Defining School During a Pandemic

I left for Spring Break, as many of us did, expecting to be back in a week. Obviously a week became two, and then two weeks became a month and a half, and that is likely to become the remainder of the year for us here in Florida as it has for much of the rest of the country. I’ve been a little slow to to start blogging about this experience. I’ve been too focused on living through it. That doesn’t mean I haven’t been thinking about it a lot. 

During this pandemic, and during my teaching from home, I have been doing a lot of thinking about teaching.
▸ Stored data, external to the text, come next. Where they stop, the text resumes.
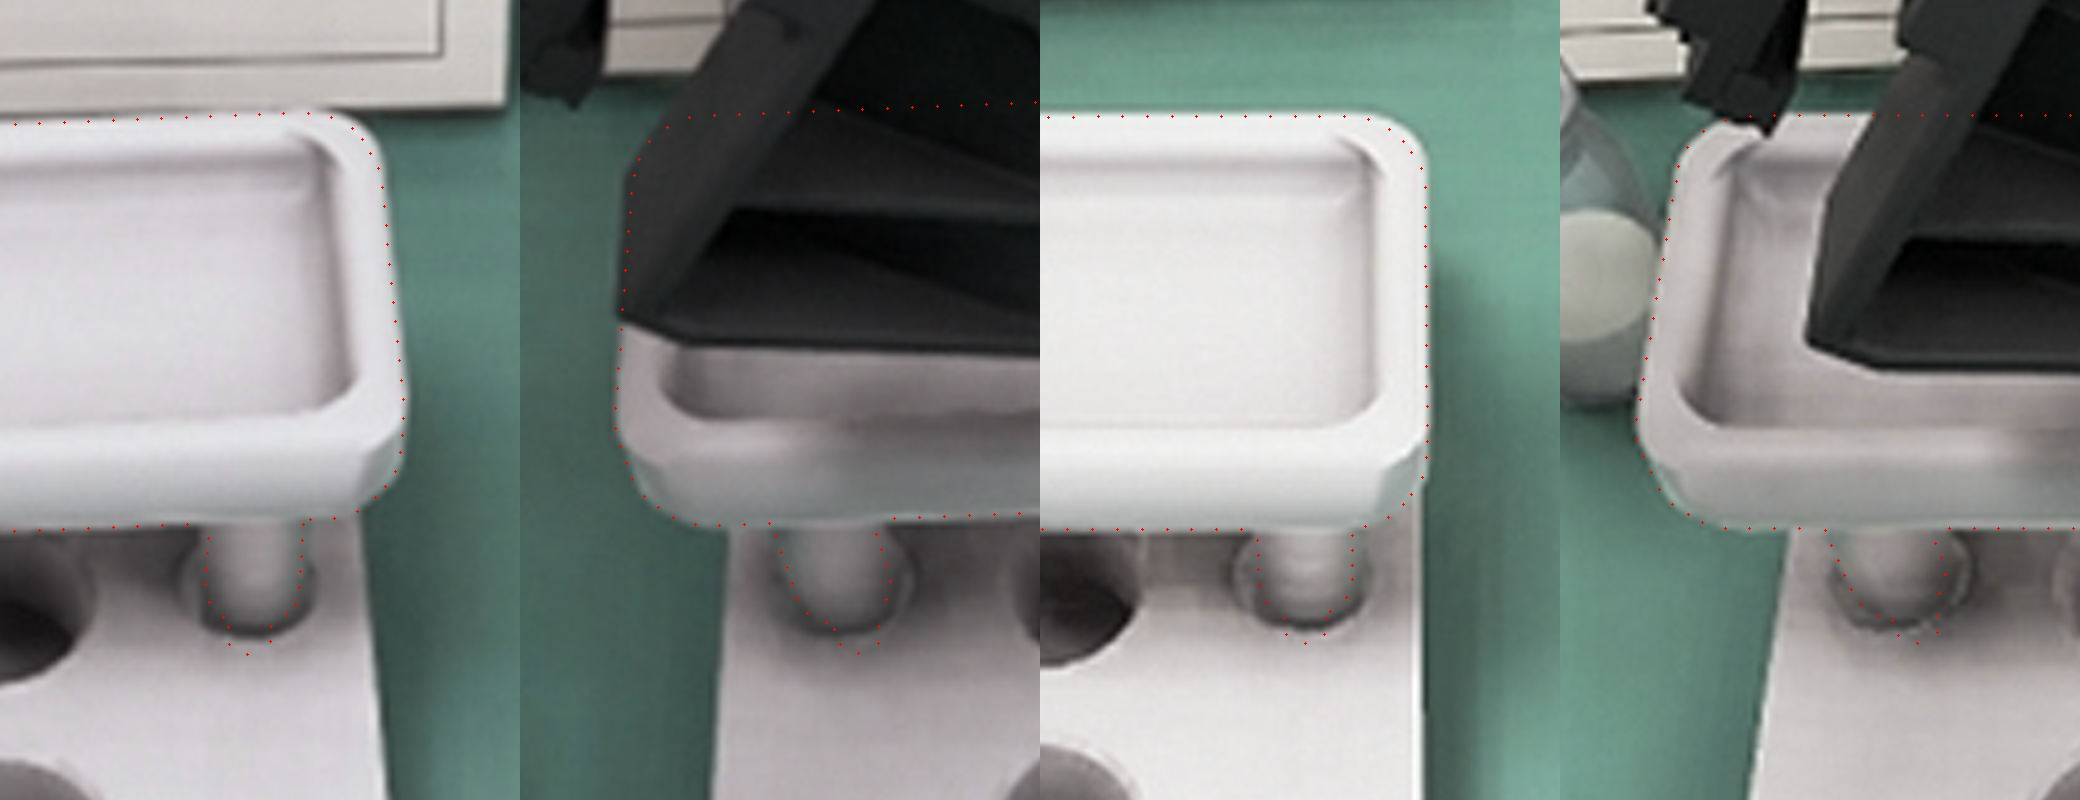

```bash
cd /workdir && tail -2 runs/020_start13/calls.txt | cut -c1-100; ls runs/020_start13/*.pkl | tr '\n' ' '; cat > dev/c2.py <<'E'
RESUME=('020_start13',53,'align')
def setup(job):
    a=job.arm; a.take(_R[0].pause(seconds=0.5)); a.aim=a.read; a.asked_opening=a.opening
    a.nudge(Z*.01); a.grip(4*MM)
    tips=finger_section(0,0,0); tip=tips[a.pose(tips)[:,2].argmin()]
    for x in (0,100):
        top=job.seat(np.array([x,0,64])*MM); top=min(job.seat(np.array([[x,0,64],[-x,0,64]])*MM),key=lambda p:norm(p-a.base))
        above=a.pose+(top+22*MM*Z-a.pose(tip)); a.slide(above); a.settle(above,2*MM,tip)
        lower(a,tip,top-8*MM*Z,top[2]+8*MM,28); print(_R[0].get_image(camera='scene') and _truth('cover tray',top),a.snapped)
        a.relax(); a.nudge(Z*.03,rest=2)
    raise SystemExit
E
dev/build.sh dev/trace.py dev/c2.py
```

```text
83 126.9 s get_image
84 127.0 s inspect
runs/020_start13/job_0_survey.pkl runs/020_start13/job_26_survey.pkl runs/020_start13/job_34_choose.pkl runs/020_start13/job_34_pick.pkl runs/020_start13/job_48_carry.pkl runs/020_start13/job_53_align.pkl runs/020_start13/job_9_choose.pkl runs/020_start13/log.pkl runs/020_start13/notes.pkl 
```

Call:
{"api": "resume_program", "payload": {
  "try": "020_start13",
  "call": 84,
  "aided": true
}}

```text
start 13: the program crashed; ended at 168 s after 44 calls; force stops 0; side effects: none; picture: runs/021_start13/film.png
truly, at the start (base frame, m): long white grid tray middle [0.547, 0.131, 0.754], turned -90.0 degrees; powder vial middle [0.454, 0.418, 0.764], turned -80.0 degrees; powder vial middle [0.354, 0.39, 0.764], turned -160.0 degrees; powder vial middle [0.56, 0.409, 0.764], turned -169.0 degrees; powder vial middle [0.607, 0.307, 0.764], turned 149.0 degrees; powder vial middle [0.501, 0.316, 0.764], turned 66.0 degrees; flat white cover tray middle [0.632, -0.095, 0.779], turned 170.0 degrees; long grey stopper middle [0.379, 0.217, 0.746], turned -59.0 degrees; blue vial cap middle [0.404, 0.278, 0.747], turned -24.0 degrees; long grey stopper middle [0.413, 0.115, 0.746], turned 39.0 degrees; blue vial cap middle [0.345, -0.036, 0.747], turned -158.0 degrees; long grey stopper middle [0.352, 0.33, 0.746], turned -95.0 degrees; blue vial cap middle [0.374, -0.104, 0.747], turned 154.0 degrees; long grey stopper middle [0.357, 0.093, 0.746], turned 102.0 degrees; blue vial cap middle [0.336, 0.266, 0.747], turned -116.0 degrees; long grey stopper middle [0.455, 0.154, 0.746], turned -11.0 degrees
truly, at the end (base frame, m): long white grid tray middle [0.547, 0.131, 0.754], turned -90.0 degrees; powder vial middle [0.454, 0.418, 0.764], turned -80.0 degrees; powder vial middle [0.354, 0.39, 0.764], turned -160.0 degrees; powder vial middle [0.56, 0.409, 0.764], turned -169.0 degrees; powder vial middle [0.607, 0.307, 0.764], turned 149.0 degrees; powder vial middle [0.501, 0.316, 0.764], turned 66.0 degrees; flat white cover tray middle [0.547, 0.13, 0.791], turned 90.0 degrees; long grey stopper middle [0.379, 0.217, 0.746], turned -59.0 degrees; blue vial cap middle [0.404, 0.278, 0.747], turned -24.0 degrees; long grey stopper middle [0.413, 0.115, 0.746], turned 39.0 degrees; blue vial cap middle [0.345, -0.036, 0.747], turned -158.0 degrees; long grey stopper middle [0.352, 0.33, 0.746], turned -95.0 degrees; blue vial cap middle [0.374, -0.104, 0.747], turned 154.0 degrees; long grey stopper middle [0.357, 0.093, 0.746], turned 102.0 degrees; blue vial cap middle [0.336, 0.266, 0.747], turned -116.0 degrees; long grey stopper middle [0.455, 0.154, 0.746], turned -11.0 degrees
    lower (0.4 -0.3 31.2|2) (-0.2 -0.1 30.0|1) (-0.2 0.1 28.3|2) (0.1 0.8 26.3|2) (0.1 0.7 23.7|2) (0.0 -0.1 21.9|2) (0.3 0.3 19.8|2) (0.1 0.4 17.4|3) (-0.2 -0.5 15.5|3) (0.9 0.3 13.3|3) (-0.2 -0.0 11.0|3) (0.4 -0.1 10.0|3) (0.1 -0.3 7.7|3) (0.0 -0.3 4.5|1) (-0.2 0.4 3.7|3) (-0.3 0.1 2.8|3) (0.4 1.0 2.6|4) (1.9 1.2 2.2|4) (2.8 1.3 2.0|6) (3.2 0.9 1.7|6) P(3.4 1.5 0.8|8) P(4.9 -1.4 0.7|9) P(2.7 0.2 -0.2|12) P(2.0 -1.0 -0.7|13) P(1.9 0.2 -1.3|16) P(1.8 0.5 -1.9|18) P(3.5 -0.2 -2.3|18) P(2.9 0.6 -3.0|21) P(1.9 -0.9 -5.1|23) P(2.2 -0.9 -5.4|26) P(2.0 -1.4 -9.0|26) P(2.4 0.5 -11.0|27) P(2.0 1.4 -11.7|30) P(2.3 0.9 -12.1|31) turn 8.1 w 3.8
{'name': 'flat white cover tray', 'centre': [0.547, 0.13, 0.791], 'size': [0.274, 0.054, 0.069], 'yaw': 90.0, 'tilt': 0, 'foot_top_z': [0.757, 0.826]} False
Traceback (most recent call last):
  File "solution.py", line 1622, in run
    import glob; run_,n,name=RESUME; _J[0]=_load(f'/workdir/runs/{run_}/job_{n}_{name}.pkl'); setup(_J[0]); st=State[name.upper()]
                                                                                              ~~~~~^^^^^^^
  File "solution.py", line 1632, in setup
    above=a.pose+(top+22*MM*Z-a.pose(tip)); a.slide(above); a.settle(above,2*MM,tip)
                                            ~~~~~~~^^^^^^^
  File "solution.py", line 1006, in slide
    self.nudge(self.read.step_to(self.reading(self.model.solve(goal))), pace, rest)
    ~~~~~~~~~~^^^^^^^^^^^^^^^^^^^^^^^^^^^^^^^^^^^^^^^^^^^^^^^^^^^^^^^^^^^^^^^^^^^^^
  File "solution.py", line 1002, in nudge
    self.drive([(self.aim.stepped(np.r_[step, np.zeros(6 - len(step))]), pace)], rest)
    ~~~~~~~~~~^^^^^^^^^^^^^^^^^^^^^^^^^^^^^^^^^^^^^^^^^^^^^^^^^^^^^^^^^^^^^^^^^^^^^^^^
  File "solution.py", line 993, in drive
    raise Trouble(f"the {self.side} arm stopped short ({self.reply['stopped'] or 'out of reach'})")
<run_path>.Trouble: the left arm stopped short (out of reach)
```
I recently taught my unit on the power of definition in my ninth grade English classes, back when we were in a physical class, and I asked my students to create different types of definitions of school. One of the exercises asked them to define school as its essence: what is essential to having a school? Do you have to have a building? Do you have to have a textbook? Do you have to have to have a principal? Do you have to have tests? Do you have to have grades? Do you have to have something to learn? Do you have to have consistent instructional materials? Do you have to have a  teacher? Do you need at least one student? 

These questions are no longer hypothetical. What is essential to having a school? Apparently during this pandemic, a building is no longer essential. Apparently, after years of tests being the be-all and end-all, tests no longer matter much, at least not this year. Apparently a standard curriculum is no longer essential. In my district, some students have chosen to take home a textbook and a packet of assignments; others are doing assignments in an online platform called Edgenuity; others are getting teacher-made assignment posted in platforms like Canvas or Teams. I wound up putting my regular students on Edgenuity before I knew giving them my own material was an option. My Pre-IB and Creative Writing students are doing my work through Teams. So much for consistency. 

So, without buildings, tests, and consistent curriculum, what is left? Teachers. Students. Material to learn. A space, virtual now rather than physical, to learn it in. 

But in the spirit of my definition unit, how do we define what “material” is worth learning? And how do we define teaching and learning?

Are we downloading facts? Teaching thinking skills? Targeting standards? We think that having standards makes our job clearcut and easy to define. I would argue that they do not. 

I have seen many discussions online about whether we are doing virtual school or remote learning or crisis learning or some other variation on non-traditional school now. Those are all issues of definition as well. I’ve seen many online teachers saying that what they do is just as powerful and just as personal as any classroom teaching. I cannot say they are wrong – because they have been teaching online longer than I have. I am a novice, so I cannot really comment on what they do, except to say that if they are truly able to duplicate the power of a classroom experience in a virtual setting, they have my admiration, because creating a powerful classroom experience isn’t easy, even in the classroom. 

So each day I get up and get myself to my laptop. I monitor my Edgenuity students, who are either creeping or flying through assignments, mostly without my help. I give feedback to my Pre-IB students who are writing autobiographical fiction, and to my creative writers, who are finishing up children’s books. I try to hold online discussions at least once a week. I’m the teacher. They are my students. There is material floating in a virtual space between us. Does that make it school? I don’t know yet. It’s too new. 

I do know this: we have stripped teaching down to its essence. So why do I feel that something vital is missing?